1940s film star Virginia Mayo dies at 84  
LeMod Pol
From:LeMod Pol
Subject:1940s film star Virginia Mayo dies at 84
Date:Tue, 18 Jan 2005 18:25:28 -0500
1940s film star Virginia Mayo dies at 84

By Dennis McLellan | Los Angeles Times Staff Writer
Posted January 18, 2005

[They don't make them like that any more- LP]


Virginia Mayo, the beautiful blond who rose to movie
stardom in the 1940s in comedies opposite Bob Hope and
Danny Kaye and had memorable dramatic turns with James
Cagney in "White Heat" and Dana Andrews in "The Best
Years of Our Lives," died Monday. She was 84.

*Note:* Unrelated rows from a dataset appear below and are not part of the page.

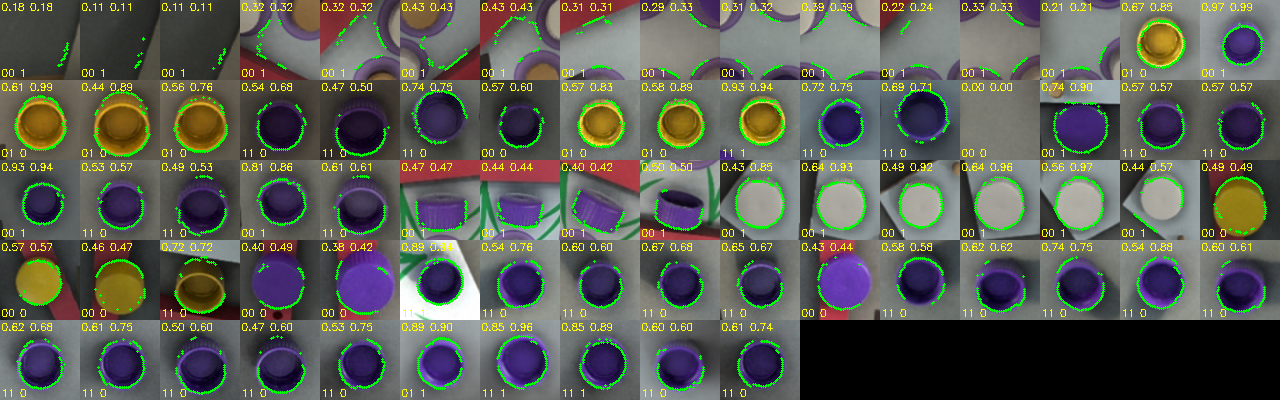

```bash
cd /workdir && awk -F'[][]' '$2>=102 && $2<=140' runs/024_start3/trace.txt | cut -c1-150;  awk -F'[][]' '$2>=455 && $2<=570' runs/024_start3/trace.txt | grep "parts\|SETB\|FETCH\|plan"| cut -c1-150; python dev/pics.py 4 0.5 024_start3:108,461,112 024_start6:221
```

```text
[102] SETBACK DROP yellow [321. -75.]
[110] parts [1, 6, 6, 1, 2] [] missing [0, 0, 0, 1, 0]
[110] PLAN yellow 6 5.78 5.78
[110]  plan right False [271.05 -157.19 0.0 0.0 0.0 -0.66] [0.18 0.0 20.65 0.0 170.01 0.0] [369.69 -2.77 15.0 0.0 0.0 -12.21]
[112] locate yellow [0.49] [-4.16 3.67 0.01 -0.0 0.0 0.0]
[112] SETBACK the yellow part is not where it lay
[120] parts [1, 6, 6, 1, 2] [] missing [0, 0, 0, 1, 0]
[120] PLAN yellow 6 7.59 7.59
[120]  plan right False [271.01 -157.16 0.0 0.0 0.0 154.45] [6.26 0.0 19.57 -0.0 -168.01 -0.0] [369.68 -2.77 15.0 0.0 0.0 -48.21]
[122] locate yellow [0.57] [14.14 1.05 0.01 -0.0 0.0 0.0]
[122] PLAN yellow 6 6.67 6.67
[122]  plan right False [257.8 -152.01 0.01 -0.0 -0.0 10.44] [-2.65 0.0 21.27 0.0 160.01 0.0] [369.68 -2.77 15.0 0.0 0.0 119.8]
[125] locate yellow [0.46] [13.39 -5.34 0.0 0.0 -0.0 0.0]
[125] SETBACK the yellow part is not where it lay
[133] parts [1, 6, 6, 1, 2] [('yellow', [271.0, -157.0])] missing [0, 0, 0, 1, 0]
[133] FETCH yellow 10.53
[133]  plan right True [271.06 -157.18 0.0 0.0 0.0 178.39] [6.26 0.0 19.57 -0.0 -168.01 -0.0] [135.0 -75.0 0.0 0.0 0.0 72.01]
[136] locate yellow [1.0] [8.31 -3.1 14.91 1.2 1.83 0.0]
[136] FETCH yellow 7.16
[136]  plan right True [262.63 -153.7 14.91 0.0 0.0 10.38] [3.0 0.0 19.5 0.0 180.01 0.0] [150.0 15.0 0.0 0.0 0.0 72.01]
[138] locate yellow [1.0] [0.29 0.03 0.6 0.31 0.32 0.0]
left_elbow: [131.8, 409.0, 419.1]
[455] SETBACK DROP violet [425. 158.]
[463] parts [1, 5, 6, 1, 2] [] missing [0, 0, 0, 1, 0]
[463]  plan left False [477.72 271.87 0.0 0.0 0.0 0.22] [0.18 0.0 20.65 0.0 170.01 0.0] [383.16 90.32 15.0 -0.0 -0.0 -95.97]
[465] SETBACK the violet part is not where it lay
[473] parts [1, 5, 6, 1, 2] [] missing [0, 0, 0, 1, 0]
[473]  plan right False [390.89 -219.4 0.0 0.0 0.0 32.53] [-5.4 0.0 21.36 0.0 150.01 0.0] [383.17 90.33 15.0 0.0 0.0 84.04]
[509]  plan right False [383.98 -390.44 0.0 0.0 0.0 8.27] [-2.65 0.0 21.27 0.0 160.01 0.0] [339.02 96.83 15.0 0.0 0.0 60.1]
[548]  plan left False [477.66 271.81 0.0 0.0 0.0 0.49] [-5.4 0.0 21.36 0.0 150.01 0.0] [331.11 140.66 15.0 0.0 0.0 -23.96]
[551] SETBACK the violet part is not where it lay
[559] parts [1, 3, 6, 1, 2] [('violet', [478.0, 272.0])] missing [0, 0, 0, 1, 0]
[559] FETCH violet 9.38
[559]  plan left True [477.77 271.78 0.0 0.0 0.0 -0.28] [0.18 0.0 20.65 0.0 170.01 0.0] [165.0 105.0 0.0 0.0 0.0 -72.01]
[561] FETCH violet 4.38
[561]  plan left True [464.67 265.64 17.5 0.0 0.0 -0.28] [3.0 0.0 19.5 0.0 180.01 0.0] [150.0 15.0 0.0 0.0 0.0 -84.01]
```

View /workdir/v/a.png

Mayo died of pneumonia and heart failure after a long
illness in a nursing facility near her home in Thousand
Oaks, said family friend Alex Ben Block.

A former vaudevillian who came under the wing of
producer Samuel Goldwyn, Mayo launched her movie career
with a small part in the 1943 movie "Jack London,"
starring her future husband, Michael O'Shea. She also
received billing as a Goldwyn Girl in "Up in Arms," a
1944 comedy starring Kaye and Dinah Shore.

In the same year, Goldwyn promoted Mayo to leading
lady, casting her as Princess Margaret in "The Princess
and the Pirate," an adventure comedy co-starring Hope.

Over the next few years, she teamed up with Kaye in the
"The Kid From Brooklyn," "A Song Is Born" and, most
notably, "The Secret Life of Walter Mitty."

As a young star known for her ash blond hair,
peaches-and-cream complexion, green eyes and curvaceous
figure, Mayo caught the fancy of the sultan of Morocco,
who wrote her a fan letter in which he proclaimed her
to be "tangible proof of the existence of God."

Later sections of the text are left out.